Different people experience rejection coming from different sources. These sources may seem ridiculous to some, but for others they may be extremely serious. Someone may reject a person out of jealously, lack of understanding or outright hostility. The most common reason for rejection, it is said, is a feeling of inadequacy and a fear of failure on the part of the other.

You could be left out for other reasons, as well, like lack of communication, lack of right knowledge, lack of mental support, lack of common interest, lack of mutual appreciation, or lack of trust.

You are in august company!

Claudia Schiffer
Claudia Schiffer

When you face rejection, it is good to know that you are in august company.

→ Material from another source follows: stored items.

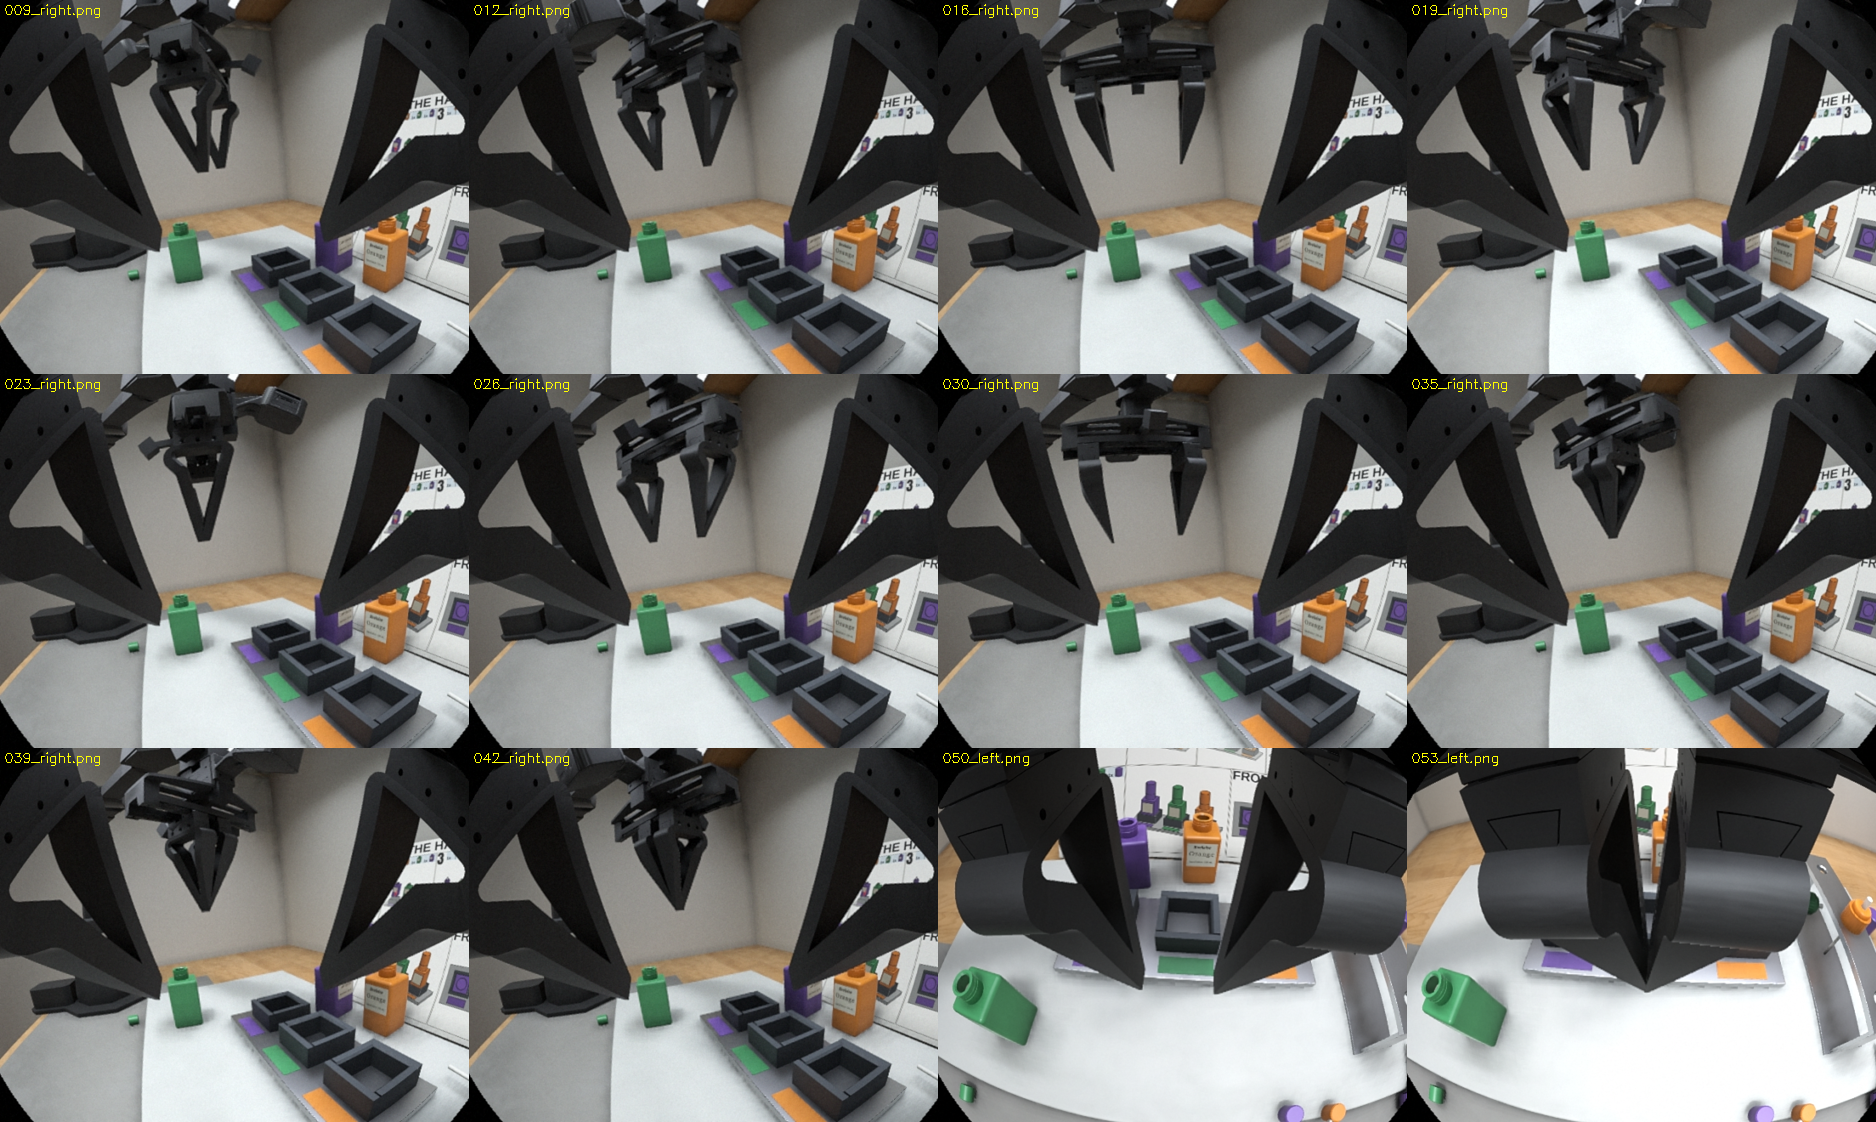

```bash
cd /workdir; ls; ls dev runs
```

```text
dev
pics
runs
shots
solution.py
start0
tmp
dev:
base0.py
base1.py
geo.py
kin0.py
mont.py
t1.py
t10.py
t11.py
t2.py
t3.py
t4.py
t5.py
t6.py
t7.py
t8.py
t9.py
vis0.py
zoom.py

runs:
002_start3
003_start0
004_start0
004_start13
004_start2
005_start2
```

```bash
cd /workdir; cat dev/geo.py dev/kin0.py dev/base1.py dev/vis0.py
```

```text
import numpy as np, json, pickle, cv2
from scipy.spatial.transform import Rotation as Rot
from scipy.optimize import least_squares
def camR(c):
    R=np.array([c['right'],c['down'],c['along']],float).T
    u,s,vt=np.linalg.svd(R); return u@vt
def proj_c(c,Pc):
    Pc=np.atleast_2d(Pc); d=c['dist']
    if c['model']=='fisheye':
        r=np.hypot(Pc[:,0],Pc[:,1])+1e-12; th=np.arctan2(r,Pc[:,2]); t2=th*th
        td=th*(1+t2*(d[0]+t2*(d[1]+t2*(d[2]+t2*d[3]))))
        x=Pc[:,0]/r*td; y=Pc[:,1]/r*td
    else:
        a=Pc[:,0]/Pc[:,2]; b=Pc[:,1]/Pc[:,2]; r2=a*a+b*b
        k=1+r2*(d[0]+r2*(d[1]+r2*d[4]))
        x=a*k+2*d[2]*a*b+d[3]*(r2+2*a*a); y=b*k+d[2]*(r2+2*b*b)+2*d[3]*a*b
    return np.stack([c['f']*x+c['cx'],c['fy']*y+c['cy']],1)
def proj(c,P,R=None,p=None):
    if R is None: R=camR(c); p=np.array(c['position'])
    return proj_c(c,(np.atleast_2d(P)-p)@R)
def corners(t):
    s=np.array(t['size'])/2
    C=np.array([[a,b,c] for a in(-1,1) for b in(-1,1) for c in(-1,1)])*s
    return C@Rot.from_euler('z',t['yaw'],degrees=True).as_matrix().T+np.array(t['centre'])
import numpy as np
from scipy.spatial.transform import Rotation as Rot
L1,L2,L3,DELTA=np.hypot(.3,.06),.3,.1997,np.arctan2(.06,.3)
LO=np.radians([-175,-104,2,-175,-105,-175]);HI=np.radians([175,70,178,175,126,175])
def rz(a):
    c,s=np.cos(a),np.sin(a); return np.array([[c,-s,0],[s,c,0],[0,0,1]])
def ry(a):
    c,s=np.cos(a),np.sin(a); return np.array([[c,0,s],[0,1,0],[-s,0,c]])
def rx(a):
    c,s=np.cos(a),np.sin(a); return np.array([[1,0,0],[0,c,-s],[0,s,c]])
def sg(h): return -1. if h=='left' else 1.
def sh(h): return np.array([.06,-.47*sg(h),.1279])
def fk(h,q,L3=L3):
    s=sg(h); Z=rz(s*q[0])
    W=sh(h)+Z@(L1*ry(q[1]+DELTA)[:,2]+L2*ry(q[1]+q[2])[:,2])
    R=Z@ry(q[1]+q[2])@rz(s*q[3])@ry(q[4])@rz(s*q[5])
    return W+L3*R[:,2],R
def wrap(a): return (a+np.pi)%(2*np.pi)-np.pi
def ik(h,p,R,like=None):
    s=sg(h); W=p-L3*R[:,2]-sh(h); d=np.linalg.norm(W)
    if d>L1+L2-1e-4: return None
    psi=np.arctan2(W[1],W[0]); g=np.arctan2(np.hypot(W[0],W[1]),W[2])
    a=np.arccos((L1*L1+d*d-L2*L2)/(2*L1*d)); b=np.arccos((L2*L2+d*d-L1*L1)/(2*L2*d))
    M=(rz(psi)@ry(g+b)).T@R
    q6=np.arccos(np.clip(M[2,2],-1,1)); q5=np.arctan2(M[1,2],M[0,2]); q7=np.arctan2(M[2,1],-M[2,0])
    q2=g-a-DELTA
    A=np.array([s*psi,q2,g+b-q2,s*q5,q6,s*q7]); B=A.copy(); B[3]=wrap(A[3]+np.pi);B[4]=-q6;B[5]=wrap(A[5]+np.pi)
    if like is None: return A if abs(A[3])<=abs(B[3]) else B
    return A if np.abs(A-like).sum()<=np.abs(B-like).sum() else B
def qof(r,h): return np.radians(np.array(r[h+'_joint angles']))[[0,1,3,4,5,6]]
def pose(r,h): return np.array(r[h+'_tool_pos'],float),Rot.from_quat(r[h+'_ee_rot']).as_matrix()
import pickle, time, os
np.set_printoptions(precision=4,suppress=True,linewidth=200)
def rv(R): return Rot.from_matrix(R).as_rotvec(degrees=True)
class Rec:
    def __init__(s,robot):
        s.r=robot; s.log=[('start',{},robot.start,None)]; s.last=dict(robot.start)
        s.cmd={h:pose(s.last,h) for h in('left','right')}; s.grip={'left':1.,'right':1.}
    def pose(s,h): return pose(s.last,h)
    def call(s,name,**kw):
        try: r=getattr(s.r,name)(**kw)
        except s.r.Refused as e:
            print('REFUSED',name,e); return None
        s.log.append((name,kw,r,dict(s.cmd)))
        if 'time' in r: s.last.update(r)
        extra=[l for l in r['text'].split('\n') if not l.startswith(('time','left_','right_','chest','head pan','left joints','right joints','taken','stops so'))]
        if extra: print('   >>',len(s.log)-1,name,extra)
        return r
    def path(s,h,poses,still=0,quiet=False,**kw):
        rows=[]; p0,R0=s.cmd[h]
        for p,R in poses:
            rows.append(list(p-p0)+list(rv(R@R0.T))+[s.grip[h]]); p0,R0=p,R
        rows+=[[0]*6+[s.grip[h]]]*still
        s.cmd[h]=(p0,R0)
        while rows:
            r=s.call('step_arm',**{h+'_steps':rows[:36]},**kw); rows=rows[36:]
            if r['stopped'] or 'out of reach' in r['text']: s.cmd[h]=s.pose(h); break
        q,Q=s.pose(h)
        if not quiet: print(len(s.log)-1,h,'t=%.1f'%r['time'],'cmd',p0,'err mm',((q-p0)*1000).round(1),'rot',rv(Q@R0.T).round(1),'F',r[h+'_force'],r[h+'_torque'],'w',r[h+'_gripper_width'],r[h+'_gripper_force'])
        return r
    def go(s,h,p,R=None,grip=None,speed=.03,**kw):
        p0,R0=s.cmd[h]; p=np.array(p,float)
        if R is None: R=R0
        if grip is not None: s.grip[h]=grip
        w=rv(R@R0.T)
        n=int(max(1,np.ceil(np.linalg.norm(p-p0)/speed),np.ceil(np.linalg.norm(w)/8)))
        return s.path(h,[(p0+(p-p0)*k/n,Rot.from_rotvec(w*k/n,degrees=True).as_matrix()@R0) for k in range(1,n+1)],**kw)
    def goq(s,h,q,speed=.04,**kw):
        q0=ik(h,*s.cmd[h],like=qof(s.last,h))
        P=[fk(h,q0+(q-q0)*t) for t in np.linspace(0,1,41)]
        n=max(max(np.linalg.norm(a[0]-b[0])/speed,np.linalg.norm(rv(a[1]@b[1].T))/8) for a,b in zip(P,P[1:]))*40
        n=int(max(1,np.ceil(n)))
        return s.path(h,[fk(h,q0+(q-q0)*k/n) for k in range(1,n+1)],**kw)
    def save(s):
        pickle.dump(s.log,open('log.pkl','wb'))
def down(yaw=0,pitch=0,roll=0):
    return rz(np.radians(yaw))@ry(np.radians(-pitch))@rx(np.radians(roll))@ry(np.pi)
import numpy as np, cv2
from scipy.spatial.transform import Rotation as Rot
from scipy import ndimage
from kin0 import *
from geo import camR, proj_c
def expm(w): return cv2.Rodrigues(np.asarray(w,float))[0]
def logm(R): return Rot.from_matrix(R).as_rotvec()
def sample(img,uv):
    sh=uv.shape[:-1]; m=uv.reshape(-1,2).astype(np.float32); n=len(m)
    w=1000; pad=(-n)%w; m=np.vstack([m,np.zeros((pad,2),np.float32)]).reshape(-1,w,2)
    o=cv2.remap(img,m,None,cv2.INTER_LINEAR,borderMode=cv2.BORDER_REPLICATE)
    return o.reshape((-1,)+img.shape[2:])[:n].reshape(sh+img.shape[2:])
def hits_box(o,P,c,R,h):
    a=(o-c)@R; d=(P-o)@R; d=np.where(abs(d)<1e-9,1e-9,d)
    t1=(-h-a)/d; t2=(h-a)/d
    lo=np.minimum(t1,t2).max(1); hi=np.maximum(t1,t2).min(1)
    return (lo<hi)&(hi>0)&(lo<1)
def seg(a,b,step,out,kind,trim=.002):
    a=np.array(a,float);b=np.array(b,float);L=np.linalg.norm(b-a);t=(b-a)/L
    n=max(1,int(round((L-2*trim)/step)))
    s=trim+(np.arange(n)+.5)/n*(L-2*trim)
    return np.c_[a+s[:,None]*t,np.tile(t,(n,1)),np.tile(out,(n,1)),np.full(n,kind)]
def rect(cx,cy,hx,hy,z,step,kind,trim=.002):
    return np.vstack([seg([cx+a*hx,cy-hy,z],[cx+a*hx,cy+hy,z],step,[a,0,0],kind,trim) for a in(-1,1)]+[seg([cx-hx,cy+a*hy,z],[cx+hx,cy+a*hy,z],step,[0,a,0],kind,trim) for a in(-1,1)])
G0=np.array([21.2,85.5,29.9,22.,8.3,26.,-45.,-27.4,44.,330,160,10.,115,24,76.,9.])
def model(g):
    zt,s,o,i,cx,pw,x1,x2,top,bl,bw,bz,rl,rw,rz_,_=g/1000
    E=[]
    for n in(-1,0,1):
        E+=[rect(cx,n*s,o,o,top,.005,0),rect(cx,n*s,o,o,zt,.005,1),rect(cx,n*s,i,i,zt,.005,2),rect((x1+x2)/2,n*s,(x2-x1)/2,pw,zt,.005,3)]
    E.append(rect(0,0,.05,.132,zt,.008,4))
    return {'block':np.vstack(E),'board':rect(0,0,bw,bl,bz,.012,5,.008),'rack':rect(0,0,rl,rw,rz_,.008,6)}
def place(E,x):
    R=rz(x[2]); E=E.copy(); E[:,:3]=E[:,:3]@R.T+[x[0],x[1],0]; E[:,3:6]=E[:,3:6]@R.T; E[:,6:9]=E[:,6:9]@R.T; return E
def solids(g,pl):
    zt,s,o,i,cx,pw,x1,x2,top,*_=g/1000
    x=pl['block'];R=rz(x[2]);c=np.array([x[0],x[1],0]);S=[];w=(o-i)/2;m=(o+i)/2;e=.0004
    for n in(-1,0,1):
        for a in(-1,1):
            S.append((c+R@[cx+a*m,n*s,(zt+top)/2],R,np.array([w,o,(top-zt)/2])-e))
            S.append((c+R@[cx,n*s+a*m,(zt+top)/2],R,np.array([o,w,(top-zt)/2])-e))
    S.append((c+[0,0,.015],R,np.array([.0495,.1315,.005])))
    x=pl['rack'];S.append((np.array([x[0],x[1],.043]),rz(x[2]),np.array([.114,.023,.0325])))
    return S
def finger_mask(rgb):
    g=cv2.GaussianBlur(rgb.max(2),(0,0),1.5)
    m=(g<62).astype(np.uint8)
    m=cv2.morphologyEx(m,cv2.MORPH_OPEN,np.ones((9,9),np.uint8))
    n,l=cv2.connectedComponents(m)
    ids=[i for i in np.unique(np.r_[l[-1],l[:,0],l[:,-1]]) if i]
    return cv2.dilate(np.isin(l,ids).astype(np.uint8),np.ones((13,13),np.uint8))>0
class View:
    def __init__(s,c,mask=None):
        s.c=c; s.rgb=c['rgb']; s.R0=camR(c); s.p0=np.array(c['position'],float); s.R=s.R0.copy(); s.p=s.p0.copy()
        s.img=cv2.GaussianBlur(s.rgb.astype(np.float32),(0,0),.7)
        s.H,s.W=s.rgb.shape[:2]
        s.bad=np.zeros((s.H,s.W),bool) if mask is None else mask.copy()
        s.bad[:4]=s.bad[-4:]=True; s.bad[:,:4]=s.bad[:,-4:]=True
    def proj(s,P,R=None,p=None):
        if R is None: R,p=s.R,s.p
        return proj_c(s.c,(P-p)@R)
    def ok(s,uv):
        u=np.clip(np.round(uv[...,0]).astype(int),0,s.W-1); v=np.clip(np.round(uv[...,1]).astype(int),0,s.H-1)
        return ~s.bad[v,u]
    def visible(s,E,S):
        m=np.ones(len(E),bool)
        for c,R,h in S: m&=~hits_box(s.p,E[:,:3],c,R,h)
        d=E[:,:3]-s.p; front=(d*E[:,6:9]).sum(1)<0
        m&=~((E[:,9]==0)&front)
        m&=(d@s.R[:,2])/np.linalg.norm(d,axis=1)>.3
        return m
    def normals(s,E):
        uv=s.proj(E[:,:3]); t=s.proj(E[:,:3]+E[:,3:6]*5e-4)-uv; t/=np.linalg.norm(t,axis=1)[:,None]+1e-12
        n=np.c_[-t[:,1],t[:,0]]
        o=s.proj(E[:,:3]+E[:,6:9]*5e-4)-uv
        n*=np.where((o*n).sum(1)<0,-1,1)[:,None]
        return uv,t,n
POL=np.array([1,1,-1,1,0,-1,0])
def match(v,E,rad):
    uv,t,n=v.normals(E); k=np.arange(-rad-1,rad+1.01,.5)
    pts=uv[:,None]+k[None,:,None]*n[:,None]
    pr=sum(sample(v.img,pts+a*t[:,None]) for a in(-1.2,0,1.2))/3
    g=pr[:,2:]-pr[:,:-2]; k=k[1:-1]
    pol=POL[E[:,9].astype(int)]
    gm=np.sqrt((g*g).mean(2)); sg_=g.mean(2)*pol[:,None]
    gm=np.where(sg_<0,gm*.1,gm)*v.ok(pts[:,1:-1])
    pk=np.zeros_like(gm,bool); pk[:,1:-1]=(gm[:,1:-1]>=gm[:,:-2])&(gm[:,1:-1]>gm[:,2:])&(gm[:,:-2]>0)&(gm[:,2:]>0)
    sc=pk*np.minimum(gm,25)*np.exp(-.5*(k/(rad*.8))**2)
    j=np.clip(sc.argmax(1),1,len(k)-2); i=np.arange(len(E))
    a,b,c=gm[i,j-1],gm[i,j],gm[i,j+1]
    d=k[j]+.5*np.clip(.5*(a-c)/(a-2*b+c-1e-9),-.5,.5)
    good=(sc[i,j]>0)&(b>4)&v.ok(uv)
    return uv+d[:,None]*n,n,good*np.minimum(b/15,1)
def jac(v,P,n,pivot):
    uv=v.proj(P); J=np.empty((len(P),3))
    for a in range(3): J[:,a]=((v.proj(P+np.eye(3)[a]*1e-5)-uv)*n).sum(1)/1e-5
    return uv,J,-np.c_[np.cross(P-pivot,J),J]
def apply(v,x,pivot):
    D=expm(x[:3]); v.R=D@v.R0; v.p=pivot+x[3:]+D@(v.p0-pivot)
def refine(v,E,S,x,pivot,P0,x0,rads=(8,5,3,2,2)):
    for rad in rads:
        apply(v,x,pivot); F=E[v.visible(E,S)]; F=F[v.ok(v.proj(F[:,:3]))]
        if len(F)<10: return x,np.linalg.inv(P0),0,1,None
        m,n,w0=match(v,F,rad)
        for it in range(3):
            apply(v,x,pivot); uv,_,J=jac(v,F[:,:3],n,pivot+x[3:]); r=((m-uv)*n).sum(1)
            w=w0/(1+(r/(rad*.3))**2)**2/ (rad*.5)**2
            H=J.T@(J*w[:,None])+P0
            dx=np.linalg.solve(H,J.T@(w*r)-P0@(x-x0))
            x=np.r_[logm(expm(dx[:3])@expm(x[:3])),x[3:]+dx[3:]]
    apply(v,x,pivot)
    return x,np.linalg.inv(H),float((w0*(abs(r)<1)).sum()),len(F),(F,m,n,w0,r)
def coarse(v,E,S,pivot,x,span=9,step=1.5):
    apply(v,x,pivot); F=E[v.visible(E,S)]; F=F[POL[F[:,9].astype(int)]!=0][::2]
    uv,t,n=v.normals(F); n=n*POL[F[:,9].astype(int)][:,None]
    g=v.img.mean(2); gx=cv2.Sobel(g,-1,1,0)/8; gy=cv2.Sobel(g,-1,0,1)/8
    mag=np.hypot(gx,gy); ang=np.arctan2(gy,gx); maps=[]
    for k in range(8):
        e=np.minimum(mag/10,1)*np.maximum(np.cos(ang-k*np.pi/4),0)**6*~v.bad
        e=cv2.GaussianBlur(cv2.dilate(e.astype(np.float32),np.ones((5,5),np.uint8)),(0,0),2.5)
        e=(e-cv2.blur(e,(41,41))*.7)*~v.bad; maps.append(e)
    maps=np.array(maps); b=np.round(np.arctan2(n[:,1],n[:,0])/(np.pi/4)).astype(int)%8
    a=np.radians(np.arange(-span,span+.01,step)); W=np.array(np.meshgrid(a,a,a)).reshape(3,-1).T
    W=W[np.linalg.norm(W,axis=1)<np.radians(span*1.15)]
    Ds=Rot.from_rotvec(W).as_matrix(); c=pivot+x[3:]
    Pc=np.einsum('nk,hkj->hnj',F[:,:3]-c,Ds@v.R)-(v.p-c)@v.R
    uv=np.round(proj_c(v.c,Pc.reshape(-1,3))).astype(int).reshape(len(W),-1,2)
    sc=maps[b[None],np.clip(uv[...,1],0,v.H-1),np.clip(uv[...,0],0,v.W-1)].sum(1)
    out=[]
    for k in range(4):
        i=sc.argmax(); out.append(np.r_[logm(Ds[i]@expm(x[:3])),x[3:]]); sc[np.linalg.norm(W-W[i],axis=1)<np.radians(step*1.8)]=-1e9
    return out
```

Here are some examples that will empower you to spring back to self-confidence and effectiveness.

• A German teenager was convinced by her low popularity that she was not attractive. But she became a top model, hailed by many as one of the most beautiful women of her time. Those who ignored her stared boasting that they were her schoolmates. She is none other than Claudia Schiffer.

• Rejected as too awkward and clumsy to be a ball boy in a Davis Cup match, Stan Smith went on to become the officially-ranked No. 1 tennis player in the world (1972-73).

• John Creasey, as a would-be crime novelist, received an unbroken flow of 743 rejection slips. Yet, over sixty million copies of his books have been sold.

Edmund Hillary and Tenzing Norgay
Edmund Hillary and Tenzing Norgay

• The gym instructor of a puny school boy called Edmund Hillary complained, “What will they send me next?” He went on to become the first man to conquer Mount Everest.

• In the dead of the dark night, Charles Dickens would sneak down the street to mail his manuscripts, lest his friends see and ridicule him. Many of his early manuscripts were rejected, before he won the hearts of millions with classics like Oliver Twist.

• Many were invited to witness one of humanity’s most historic moments: the Wright Brothers’ first flight in their “heavier than air” machine. Only five people turned up for the event!

Wright Brothers
Wright Brothers

• No publisher was willing to accept John Kennedy Toole’s manuscripts. He could not cope with the rejection and apparent failure, and committed suicide. However, his novel A Confederacy Of Dunces was published posthumously and it won the 1980 Pulitzer Prize for fiction.

These are but a few of the countless instances that show that your experience of rejection is neither unique nor the worst. In all these cases of rejection, the end result was far more positive and wonderful than expected. So, never get put off by rejection. When slandered and rejected, remember, you stand in the company of the great! Many have stifled their lives by listening to some misguided critic who passed sentence that they were not good enough.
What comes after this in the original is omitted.